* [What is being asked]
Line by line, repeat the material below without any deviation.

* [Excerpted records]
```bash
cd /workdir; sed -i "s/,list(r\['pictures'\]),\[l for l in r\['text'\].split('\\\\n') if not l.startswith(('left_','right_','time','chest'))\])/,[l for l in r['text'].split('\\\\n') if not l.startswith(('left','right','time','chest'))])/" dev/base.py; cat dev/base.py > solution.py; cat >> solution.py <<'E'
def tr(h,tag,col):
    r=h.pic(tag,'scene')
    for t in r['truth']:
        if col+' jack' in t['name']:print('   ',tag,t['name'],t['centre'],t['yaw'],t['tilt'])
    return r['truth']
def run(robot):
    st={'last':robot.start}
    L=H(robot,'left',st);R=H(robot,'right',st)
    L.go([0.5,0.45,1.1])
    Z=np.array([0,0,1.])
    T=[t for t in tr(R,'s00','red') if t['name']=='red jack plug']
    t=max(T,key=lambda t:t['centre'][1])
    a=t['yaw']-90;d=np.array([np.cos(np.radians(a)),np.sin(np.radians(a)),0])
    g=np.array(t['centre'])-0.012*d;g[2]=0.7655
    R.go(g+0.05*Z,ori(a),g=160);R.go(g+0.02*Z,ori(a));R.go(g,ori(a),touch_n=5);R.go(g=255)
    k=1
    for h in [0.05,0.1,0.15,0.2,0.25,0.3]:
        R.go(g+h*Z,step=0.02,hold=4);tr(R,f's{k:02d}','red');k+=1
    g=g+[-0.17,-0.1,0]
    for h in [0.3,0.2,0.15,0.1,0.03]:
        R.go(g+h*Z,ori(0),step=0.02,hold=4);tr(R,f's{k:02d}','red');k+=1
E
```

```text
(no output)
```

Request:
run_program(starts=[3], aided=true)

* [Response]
```bash
cd /workdir; sed -i "s/,list(r\['pictures'\]),\[l for l in r\['text'\].split('\\\\n') if not l.startswith(('left_','right_','time','chest'))\])/,[l for l in r['text'].split('\\\\n') if not l.startswith(('left','right','time','chest'))])/" dev/base.py; cat dev/base.py > solution.py; cat >> solution.py <<'E'
def tr(h,tag,col):
    r=h.pic(tag,'scene')
    for t in r['truth']:
        if col+' jack' in t['name']:print('   ',tag,t['name'],t['centre'],t['yaw'],t['tilt'])
    return r['truth']
def run(robot):
    st={'last':robot.start}
    L=H(robot,'left',st);R=H(robot,'right',st)
    L.go([0.5,0.45,1.1])
    Z=np.array([0,0,1.])
    T=[t for t in tr(R,'s00','red') if t['name']=='red jack plug']
    t=max(T,key=lambda t:t['centre'][1])
    a=t['yaw']-90;d=np.array([np.cos(np.radians(a)),np.sin(np.radians(a)),0])
    g=np.array(t['centre'])-0.012*d;g[2]=0.7655
    R.go(g+0.05*Z,ori(a),g=160);R.go(g+0.02*Z,ori(a));R.go(g,ori(a),touch_n=5);R.go(g=255)
    k=1
    for h in [0.05,0.1,0.15,0.2,0.25,0.3]:
        R.go(g+h*Z,step=0.02,hold=4);tr(R,f's{k:02d}','red');k+=1
    g=g+[-0.17,-0.1,0]
    for h in [0.3,0.2,0.15,0.1,0.03]:
        R.go(g+h*Z,ori(0),step=0.02,hold=4);tr(R,f's{k:02d}','red');k+=1
E
```

```text
(no output)
```

Request:
run_program(starts=[3], aided=true)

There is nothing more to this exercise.